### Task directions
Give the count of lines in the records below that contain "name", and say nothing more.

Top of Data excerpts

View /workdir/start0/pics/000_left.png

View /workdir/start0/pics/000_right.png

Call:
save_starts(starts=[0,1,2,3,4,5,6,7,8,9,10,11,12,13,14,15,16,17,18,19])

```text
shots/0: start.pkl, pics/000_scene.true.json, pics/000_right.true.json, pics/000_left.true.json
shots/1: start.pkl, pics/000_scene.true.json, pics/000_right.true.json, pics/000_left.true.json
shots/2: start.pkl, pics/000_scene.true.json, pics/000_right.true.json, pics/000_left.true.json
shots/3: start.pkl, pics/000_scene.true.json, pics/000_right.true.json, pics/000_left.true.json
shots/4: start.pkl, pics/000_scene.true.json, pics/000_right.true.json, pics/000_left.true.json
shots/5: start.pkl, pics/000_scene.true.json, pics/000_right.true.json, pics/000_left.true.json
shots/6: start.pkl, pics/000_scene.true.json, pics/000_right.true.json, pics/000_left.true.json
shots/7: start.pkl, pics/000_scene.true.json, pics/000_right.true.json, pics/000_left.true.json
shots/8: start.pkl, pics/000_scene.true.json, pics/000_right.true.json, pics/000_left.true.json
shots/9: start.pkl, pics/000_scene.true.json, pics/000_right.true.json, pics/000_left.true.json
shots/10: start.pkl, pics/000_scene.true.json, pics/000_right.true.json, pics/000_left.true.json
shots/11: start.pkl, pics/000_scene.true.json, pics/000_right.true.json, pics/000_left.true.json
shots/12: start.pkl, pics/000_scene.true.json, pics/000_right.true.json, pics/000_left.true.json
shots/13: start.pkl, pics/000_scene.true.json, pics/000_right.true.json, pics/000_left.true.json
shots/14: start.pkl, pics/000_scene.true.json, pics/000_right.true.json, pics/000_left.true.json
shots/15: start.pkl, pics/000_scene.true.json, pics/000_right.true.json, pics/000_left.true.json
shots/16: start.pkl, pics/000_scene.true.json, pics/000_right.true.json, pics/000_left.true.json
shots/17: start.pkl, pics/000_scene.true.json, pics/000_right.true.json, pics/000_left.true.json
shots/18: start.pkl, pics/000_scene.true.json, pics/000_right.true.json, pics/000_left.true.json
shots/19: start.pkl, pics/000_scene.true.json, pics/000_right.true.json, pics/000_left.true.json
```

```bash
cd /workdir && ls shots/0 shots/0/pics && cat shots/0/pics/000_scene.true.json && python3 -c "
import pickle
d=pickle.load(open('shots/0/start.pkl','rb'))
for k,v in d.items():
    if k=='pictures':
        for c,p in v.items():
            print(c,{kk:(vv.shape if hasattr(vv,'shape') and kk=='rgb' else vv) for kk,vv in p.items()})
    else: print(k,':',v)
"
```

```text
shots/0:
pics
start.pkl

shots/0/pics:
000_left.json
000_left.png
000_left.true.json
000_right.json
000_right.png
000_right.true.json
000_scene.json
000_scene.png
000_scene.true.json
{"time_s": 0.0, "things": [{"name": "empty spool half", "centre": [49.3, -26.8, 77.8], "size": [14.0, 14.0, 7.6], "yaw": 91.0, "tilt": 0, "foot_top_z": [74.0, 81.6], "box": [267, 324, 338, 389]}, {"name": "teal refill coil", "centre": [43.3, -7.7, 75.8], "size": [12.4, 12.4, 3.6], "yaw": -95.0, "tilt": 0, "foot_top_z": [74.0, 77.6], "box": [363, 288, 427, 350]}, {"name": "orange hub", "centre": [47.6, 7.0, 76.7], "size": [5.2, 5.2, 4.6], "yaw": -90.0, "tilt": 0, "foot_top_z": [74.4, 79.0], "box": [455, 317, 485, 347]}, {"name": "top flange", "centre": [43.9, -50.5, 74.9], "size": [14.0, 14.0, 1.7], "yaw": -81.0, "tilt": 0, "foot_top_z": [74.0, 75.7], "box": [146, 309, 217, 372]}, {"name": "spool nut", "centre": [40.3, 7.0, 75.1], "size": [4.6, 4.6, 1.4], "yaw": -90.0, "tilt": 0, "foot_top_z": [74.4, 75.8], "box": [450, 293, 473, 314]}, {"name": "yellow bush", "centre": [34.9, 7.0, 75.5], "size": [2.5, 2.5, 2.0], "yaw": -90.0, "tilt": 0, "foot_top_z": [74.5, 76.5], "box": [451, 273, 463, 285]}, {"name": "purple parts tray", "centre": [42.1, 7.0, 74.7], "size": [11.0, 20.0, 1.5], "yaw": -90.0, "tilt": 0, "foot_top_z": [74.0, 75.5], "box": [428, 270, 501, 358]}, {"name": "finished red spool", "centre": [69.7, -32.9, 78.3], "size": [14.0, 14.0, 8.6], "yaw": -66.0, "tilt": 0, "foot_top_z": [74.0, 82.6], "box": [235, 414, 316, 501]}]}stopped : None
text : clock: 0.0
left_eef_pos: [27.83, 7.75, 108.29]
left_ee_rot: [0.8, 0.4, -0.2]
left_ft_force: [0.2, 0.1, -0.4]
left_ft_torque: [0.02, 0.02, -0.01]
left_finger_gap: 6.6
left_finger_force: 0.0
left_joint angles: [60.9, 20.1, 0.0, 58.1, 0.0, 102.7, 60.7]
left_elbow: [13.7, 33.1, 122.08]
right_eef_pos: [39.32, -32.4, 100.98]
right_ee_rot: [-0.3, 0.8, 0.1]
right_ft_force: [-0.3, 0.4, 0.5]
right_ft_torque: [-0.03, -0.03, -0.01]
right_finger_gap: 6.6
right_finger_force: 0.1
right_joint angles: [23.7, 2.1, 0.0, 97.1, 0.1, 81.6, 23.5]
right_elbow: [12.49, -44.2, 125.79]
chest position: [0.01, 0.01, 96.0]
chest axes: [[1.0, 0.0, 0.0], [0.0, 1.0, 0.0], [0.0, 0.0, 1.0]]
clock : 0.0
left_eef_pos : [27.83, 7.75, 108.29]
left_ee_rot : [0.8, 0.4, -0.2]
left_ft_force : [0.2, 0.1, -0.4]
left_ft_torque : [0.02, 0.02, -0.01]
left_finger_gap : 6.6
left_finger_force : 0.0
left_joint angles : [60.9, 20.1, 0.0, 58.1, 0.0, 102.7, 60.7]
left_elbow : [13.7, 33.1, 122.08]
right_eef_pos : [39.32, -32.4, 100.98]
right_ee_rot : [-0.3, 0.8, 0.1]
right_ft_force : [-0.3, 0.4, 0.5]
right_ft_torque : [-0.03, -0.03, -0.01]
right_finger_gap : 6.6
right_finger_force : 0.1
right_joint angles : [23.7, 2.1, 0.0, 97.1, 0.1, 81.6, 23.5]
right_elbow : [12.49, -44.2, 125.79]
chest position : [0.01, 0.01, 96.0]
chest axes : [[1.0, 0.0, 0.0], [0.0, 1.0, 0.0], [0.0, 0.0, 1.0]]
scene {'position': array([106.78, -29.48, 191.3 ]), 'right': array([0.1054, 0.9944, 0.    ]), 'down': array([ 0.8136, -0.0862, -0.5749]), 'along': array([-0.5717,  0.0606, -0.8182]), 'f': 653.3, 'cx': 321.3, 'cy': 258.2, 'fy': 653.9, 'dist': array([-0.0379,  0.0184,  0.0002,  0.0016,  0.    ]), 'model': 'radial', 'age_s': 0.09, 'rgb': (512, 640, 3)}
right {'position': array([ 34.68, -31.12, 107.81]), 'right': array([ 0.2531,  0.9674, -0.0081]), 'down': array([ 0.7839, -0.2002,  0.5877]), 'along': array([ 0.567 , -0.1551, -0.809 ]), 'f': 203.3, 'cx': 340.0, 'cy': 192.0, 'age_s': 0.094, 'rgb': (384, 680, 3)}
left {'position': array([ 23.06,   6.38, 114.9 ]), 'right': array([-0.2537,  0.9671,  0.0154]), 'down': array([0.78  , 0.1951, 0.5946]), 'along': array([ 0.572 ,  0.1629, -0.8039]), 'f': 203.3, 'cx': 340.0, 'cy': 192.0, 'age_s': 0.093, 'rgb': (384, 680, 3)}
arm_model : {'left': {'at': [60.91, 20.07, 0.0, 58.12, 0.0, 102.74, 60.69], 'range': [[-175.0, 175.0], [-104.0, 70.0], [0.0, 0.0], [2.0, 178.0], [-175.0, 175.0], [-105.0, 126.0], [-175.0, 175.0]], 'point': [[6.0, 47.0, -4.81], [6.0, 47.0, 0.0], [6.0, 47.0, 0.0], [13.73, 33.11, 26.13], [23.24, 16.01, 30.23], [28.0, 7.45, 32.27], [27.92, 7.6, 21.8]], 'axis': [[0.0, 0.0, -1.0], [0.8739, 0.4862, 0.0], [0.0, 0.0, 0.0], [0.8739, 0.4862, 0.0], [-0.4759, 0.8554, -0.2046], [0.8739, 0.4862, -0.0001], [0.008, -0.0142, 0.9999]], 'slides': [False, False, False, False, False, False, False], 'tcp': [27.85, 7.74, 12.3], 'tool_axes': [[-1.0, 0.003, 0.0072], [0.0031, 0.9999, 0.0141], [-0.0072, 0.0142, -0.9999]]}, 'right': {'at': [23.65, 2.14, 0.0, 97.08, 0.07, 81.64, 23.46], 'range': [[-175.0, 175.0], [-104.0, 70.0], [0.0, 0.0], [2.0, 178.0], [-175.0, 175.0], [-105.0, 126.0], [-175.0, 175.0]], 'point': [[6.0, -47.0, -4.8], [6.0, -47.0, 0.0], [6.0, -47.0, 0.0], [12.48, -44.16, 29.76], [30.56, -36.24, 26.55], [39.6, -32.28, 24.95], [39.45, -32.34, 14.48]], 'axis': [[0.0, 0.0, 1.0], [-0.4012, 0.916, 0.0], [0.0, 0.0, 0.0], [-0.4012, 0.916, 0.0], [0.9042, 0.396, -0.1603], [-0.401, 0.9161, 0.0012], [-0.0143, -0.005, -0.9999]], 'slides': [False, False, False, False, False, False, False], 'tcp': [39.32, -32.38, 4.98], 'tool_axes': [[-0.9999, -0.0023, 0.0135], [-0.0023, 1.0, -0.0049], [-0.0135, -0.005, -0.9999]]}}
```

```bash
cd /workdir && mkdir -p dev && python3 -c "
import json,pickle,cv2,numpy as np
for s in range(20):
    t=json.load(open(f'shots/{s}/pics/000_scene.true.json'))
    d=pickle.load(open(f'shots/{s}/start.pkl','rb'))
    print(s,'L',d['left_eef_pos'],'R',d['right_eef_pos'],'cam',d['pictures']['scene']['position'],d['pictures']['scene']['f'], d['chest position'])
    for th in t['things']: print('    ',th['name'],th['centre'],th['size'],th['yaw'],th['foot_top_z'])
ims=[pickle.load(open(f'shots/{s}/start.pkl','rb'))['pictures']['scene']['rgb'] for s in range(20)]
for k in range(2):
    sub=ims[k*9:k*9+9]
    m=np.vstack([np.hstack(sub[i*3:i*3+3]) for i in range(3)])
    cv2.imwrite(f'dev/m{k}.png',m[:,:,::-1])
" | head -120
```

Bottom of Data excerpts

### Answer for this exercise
2